New York Appellate Division Reports

KRYSTAL INVESTIGATION v. UNITED PARCEL, 2006-04146 [2d Dept
12-26-2006] 2006 NY Slip Op 10029 Krystal Investigations &
Security Bureau, Inc., appellant, v. United Parcel Service,
Inc., respondent. 2006-04146. Appellate Division of the
Supreme Court of New York, Second Department. Decided on
December 26, 2006.

In an action to recover damages for breach of contract, the
plaintiff appeals from an order of the Supreme Court,
Nassau County (Lally, J.), dated March 29, 2006, which
granted the defendant’s motion to dismiss the complaint
pursuant to CPLR 3211(a)(1) and (7).

Mitchell J. Devack, PLLC, East Meadow, N.Y., for appellant.

DLA Piper Rudnick Gray Cary, US, LLP, New York, N.Y.
(Stephen P. McLaughlin and Leeanne S. Neri of counsel), for
respondent.

HOWARD MILLER, J.P., STEPHEN G. CRANE, ROBERT A. LIFSON,
MARK C. DILLON, JJ.

DECISION & ORDER

ORDERED that the order is affirmed, with costs.
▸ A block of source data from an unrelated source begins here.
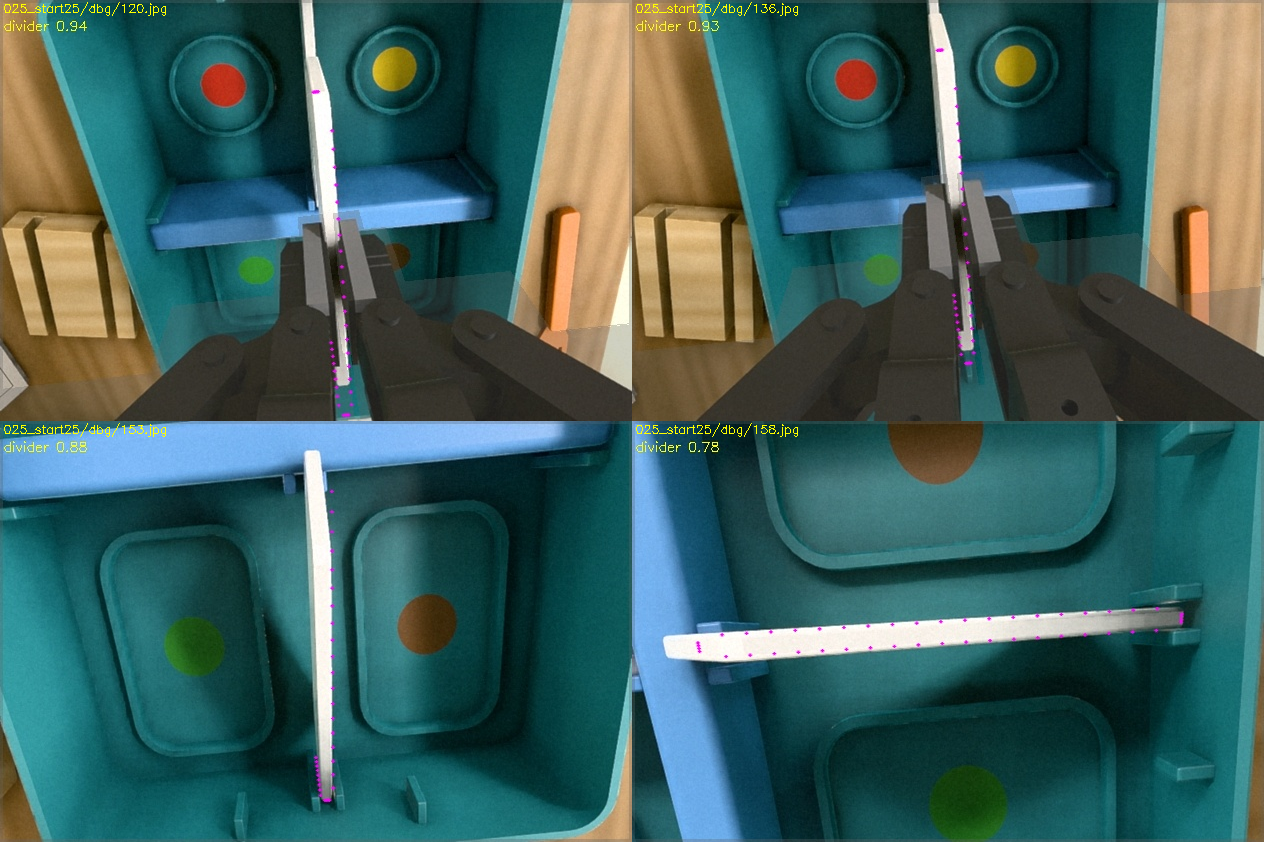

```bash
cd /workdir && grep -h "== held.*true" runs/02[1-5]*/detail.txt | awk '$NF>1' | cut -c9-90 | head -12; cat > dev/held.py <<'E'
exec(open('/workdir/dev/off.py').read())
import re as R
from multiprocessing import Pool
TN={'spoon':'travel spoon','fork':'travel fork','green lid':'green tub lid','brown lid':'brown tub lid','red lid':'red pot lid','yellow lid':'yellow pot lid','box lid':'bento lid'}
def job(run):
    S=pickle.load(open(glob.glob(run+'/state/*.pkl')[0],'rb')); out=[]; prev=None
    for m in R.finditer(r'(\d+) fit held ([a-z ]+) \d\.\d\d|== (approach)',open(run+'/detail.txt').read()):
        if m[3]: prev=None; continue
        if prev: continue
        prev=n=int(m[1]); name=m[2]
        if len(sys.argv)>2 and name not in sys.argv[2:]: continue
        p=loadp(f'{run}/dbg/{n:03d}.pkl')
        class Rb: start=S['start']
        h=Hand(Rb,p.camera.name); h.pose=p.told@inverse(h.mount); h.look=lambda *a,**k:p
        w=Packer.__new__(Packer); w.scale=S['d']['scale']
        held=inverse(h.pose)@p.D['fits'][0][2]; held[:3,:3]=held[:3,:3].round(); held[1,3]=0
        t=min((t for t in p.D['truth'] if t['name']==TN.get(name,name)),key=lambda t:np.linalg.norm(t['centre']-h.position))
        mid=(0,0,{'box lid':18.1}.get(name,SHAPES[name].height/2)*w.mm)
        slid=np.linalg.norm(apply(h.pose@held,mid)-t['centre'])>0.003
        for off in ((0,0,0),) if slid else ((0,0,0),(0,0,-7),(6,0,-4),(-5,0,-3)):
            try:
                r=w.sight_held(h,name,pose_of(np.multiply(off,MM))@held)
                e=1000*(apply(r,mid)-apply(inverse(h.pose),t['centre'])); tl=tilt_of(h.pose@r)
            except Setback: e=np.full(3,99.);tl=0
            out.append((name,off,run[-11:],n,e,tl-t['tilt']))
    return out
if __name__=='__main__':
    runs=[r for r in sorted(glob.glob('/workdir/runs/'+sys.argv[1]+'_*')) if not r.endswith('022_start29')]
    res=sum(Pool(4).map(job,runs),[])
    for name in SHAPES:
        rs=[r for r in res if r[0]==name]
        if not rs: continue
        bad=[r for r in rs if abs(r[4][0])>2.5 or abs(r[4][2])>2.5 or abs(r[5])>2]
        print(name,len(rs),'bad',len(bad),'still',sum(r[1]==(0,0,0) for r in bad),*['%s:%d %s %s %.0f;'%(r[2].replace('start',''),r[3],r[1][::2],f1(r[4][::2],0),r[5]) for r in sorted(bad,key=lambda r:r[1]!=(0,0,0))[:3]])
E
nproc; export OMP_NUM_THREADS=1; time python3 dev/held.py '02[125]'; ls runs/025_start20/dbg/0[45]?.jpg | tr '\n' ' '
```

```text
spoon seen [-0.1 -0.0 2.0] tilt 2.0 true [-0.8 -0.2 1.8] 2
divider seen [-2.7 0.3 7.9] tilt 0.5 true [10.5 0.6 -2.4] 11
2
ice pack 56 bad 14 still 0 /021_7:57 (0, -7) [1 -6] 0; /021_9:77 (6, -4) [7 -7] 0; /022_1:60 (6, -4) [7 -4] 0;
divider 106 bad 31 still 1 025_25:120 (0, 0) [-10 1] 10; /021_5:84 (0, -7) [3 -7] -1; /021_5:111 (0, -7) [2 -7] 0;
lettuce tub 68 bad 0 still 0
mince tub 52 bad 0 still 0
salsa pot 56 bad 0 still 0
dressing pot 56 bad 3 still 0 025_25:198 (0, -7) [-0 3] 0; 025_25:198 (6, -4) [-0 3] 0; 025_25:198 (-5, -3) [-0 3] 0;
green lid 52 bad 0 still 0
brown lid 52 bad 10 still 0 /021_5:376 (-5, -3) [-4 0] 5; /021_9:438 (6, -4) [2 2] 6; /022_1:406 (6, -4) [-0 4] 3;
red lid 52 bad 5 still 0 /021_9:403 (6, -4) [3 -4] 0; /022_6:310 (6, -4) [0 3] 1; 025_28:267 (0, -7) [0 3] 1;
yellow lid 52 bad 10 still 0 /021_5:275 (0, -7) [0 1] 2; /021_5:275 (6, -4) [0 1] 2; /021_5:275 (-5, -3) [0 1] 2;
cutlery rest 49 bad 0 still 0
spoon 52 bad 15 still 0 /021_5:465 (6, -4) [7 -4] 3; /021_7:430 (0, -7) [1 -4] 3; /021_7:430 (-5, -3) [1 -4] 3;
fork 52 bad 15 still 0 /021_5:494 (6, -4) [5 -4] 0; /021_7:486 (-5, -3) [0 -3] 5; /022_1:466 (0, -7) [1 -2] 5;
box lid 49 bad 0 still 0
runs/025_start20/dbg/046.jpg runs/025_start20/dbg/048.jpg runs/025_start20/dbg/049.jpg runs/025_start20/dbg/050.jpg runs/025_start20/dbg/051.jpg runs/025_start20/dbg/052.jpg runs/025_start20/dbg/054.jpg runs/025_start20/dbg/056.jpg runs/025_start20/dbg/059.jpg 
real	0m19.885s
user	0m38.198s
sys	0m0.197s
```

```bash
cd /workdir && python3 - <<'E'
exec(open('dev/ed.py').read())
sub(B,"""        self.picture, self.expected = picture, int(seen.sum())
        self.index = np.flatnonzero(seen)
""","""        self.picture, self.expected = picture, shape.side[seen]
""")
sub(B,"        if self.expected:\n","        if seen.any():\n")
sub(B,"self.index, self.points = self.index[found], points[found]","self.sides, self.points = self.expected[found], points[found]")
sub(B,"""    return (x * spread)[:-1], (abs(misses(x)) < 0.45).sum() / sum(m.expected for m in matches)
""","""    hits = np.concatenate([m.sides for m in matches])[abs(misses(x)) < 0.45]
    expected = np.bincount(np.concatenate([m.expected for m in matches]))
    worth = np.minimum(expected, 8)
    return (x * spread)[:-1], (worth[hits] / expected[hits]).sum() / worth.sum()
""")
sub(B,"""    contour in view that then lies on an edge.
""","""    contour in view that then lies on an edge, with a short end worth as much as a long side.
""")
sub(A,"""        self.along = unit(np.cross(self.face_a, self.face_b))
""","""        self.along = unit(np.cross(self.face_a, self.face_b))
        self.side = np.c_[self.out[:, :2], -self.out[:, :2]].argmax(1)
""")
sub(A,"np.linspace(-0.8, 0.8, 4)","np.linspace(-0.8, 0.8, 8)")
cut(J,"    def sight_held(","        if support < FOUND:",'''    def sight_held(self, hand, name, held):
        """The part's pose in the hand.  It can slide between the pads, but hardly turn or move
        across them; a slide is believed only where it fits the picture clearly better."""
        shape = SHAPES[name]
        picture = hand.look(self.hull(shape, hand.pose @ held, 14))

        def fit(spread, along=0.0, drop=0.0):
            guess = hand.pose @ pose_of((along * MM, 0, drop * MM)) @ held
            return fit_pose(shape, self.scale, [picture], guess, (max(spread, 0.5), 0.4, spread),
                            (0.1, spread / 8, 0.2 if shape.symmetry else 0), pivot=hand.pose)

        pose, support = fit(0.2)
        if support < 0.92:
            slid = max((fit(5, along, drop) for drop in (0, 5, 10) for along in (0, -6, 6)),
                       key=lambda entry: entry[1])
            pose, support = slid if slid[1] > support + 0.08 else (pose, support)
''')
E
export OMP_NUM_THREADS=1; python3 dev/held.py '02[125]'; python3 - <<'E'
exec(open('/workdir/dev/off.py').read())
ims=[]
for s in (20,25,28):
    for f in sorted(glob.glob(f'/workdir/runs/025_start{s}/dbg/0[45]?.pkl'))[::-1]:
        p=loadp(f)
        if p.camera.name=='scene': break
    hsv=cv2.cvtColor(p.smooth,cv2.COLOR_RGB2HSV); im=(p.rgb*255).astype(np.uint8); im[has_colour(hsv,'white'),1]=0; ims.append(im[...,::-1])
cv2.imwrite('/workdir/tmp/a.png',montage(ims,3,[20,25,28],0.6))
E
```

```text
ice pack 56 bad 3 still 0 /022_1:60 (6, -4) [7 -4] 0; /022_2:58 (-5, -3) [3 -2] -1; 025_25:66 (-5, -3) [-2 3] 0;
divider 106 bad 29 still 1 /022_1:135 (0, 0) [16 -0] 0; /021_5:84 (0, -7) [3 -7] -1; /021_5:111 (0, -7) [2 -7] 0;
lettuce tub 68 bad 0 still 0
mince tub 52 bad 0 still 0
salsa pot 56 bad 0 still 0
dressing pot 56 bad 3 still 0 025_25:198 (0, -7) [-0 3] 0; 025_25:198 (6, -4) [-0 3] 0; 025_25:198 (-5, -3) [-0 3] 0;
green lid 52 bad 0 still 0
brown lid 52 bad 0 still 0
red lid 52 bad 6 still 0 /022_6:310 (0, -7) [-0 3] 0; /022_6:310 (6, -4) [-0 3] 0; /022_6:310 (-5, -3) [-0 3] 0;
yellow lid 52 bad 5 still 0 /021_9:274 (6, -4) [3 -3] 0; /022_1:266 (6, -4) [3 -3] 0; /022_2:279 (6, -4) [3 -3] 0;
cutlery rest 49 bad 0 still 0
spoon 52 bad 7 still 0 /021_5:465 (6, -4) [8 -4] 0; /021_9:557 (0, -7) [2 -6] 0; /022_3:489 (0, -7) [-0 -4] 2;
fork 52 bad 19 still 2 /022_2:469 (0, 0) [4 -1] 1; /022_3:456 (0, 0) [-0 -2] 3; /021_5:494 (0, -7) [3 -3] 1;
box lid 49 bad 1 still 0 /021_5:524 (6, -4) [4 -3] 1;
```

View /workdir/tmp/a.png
The plaintiff is a security service corporation, and the
defendant is a package delivery company. In 1999 the
parties entered into a three-year contract whereby the
plaintiff was to provide armed guard service at “such times
and at such locations as [the defendant] may request.” This
contract was later extended until July 2005. From 1999
until 2003 the plaintiff furnished armed guards at two of
the defendant’s warehouse locations, one in Queens and one
in Brooklyn. Sometime around the middle of 2003 the
defendant decided that it would only require the
plaintiff’s guard services at its Queens location. The
plaintiff commenced this action claiming that the defendant
breached the contract by discontinuing service at the
Brooklyn location. The defendant moved to dismiss the
complaint arguing that it was entitled to discontinue part
of the plaintiff’s services under the language of the
contract. The court found that the language in the contract
was “not ambiguous and is clear as used in this agreement
and as a result . . . [the] complaint must be dismissed.”
We agree.

An unambiguous and clear contract should be enforced
according to its terms (see Matter of Wallace v 600
Partners Co., 86 NY2d 543, 548; W.W.W. Assoc. v
Giancontieri, 77 NY2d 157, 159-160). Accordingly, evidence
outside the “four corners of the document” is generally not
admissible to vary or alter the writing (see W.W.W. Assoc.
v Giancontieri, supra at 162; Automative Mgt. Group v SRB
Mgt. Co., 239 AD2d 450, 451). As stated by the Court of
Appeals in the recent case of Greenfield v Philles Records,
98 NY2d 562, 569, 570:

“Extrinsic evidence of the parties’ intent may be
considered only if the agreement is ambiguous, which is an
issue of law for the courts to decide . . . A contract is
unambiguous if the language it uses has a definite and
precise meaning, unattended by danger of misconception in
the purport of the [agreement] itself, and concerning
which there is no reasonable basis for a difference of
opinion'(Breed v Insurance Co. of N. Am., 46 NY2d 351,
355; reargument denied 46 NY2d 940 [1979]). Thus, if the
agreement on its face is reasonably susceptible of only
one meaning, a court is not free to alter the contract
to reflect its personal notions of fairness and equity”
(other citations omitted).

(see also Kass v Kass, 91 NY2d 554, 566; Van Wagner Adv.
Corp. v S & M Enters., 67 NY2d 186, 188, 191).

Contrary to the plaintiff’s contention, the agreement
between the parties was clear and unambiguous that the
defendant had the right to choose when and where it would
require the plaintiff’s armed security services. Thus,
there was no reason to resort to extrinsic evidence to
interpret the agreement. Accordingly, the court correctly
granted the defendant’s motion to dismiss the complaint.

MILLER, J.P., CRANE, LIFSON and DILLON, JJ., concur.